Homily
by The Rev. Marcia McRae
St.
John’s Episcopal Church, Bainbridge, GA, 17 Aug. 2014, Proper 15
Year A RCL: Genesis 45:1-15; Psalm 133; Romans 11:1-2a, 29-32; Matthew 15:21-28
Ecce, quam bonum!
“Oh,
how good & pleasant it is,
when brethren live together in unity!”
The
Book of Common Prayer uses
the Latin I just quoted like a title for today's Psalm (p.
787 ).
This Psalm always takes me to the holy mountain where
I went to seminary at The University of the South in Sewanee, TN.

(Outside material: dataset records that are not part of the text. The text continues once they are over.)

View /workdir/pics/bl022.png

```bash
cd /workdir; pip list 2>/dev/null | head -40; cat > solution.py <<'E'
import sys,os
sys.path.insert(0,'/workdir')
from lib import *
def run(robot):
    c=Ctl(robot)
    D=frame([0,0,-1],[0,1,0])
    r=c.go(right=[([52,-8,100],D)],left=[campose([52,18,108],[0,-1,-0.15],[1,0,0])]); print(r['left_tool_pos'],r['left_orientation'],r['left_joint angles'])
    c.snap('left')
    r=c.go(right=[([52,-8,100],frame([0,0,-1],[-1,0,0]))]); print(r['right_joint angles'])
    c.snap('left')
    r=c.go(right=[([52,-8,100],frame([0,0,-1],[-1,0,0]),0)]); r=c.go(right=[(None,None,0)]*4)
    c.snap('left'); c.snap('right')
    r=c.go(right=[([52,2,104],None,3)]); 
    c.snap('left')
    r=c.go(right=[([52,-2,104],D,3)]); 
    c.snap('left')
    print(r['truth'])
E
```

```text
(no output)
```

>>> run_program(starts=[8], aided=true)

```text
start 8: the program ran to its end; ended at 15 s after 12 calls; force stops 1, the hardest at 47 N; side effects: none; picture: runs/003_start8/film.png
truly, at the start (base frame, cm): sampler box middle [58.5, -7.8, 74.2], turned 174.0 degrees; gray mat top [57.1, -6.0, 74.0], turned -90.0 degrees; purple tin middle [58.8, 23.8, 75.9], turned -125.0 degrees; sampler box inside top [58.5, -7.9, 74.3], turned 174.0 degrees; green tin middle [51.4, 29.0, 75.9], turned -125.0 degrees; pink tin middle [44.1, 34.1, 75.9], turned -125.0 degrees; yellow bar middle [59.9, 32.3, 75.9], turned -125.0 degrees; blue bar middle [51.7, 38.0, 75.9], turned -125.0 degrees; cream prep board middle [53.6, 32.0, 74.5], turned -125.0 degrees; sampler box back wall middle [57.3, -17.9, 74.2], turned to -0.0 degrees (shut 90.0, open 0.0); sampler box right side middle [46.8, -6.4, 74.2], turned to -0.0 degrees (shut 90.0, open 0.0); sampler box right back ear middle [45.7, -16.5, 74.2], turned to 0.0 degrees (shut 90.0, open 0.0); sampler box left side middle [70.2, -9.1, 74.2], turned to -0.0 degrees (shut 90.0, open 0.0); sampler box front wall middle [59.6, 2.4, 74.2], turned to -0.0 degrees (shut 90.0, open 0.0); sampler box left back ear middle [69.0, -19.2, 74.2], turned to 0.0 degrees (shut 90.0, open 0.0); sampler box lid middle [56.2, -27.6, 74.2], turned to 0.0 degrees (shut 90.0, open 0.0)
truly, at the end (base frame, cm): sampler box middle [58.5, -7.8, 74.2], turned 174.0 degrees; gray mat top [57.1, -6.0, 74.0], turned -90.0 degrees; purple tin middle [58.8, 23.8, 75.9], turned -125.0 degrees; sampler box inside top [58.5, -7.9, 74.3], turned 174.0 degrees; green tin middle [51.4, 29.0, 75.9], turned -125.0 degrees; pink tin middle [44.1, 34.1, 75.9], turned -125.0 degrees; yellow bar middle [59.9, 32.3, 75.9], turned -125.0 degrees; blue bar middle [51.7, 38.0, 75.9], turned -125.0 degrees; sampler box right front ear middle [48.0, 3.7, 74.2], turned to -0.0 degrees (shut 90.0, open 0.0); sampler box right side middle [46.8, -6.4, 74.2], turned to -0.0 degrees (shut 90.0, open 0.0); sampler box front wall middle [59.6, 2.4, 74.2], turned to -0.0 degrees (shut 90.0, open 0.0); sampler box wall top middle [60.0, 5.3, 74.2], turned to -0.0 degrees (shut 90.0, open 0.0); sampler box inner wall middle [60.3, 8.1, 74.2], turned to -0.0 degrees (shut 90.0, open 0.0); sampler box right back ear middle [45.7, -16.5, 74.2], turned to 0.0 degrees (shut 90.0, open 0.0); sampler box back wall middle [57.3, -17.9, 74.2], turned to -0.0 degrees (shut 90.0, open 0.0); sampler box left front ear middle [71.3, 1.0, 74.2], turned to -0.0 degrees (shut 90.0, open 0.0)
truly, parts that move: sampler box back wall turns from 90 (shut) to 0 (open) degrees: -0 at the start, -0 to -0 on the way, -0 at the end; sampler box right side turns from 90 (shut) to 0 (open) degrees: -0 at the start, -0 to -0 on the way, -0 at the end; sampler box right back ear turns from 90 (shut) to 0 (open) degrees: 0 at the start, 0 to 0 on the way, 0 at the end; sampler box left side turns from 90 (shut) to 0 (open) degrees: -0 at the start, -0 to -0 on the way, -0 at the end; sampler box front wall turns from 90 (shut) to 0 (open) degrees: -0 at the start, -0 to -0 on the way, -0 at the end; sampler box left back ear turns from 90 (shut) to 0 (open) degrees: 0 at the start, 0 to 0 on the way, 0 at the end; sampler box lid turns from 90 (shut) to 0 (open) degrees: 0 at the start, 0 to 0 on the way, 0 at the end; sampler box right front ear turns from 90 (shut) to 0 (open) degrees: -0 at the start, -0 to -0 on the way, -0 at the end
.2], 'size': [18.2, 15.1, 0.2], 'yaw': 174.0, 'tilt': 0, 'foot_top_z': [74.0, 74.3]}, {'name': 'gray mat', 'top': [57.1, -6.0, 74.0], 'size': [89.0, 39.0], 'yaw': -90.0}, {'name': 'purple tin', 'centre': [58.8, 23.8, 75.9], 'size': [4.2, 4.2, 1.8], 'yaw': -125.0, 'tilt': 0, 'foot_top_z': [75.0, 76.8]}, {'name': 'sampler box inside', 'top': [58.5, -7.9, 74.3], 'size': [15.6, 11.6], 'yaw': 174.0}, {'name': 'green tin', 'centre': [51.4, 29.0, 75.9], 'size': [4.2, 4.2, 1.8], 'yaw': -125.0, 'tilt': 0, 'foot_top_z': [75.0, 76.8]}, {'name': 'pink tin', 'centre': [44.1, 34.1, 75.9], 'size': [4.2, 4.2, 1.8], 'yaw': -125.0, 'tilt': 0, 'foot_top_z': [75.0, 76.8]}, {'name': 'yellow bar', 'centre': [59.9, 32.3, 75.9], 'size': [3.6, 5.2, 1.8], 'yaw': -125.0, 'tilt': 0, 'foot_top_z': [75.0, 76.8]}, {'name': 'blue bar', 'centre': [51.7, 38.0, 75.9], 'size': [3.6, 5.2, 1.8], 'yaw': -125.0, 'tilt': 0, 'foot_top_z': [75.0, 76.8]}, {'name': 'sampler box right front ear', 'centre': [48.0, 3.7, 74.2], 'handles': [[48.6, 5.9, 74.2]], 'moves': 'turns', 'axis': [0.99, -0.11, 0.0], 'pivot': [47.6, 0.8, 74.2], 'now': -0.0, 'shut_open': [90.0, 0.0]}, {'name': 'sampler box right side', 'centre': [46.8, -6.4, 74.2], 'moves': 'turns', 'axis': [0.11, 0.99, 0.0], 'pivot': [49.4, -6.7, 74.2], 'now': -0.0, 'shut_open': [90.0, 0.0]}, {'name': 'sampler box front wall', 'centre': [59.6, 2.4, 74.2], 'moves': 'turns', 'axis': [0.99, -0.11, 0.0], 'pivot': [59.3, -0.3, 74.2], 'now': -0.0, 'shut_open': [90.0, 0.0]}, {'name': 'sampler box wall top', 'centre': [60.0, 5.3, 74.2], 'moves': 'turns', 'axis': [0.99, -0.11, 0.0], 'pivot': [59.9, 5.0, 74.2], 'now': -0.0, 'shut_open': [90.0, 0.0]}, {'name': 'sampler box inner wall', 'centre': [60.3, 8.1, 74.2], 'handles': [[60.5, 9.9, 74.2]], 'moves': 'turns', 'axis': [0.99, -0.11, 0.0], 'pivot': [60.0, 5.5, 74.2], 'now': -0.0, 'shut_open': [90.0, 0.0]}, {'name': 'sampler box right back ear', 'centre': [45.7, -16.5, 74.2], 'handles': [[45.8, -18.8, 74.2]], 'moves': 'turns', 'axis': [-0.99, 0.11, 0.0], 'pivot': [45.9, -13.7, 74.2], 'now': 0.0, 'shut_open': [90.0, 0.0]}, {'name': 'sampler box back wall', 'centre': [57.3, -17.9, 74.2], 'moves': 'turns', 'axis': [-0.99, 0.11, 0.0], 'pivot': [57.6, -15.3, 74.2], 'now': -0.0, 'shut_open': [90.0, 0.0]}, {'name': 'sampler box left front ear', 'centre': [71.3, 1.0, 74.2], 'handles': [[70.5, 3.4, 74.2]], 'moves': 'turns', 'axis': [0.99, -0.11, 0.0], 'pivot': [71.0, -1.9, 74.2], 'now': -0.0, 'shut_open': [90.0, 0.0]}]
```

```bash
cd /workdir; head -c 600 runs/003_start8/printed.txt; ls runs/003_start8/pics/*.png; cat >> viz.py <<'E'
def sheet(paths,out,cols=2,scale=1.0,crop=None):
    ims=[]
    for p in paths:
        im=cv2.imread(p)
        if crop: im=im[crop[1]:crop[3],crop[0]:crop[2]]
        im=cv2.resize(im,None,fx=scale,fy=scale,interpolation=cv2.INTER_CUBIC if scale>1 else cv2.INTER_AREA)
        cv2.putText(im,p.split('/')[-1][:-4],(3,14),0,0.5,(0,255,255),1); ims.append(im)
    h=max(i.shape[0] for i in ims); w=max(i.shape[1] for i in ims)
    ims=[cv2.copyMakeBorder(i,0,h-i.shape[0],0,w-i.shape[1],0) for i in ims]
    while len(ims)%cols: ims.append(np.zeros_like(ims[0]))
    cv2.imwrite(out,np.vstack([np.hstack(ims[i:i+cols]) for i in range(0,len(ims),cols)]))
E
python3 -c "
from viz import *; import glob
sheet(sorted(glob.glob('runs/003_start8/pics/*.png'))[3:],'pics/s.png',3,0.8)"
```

It takes me to the view from the Dining Hall of the green lawn &
lush garden the chef planted to provide us fresh veggies. Birds,
bunnies, deer & insects enjoy the garden too.
Just beyond the
garden sits one of the school's old stone buildings. Above the front
door it proclaims in big letters: Ecce
quam bonum
to remind students & faculty how good it is when we live in
unity.
Our
Psalm obviously speaks to our lesson from Genesis when Joseph &
his brothers, who
sold him into slavery,
finally live in unity. Perhaps less obvious is how it speaks to
Paul's writing in Romans & Jesus' actions in today's Gospel.
In
Romans Paul struggles with the tension between God's sovereignty &
our human responsibility:1
God's calling Israel as a chosen people, human freedom to live in the
unity of God's love, to accept or reject God's love.
How expansive
God's love is!
Through Jesus' dying for us, God's love reaches out to
all humans – even us Gentiles.
We Gentiles are
the dogs Jesus refers to in the Gospel.
Notice:
Jesus says plainly “I was sent only to the lost sheep of the house
of Israel.” Only after his work on the Cross & his Resurrection
does Jesus send the disciples to every nation. This man is focused on
the work he has to do among his people – not the neighborhood dogs.
The
disciples want Jesus to say something to that yapping dog of a woman
that will send her away. I hear anger in their words, not compassion.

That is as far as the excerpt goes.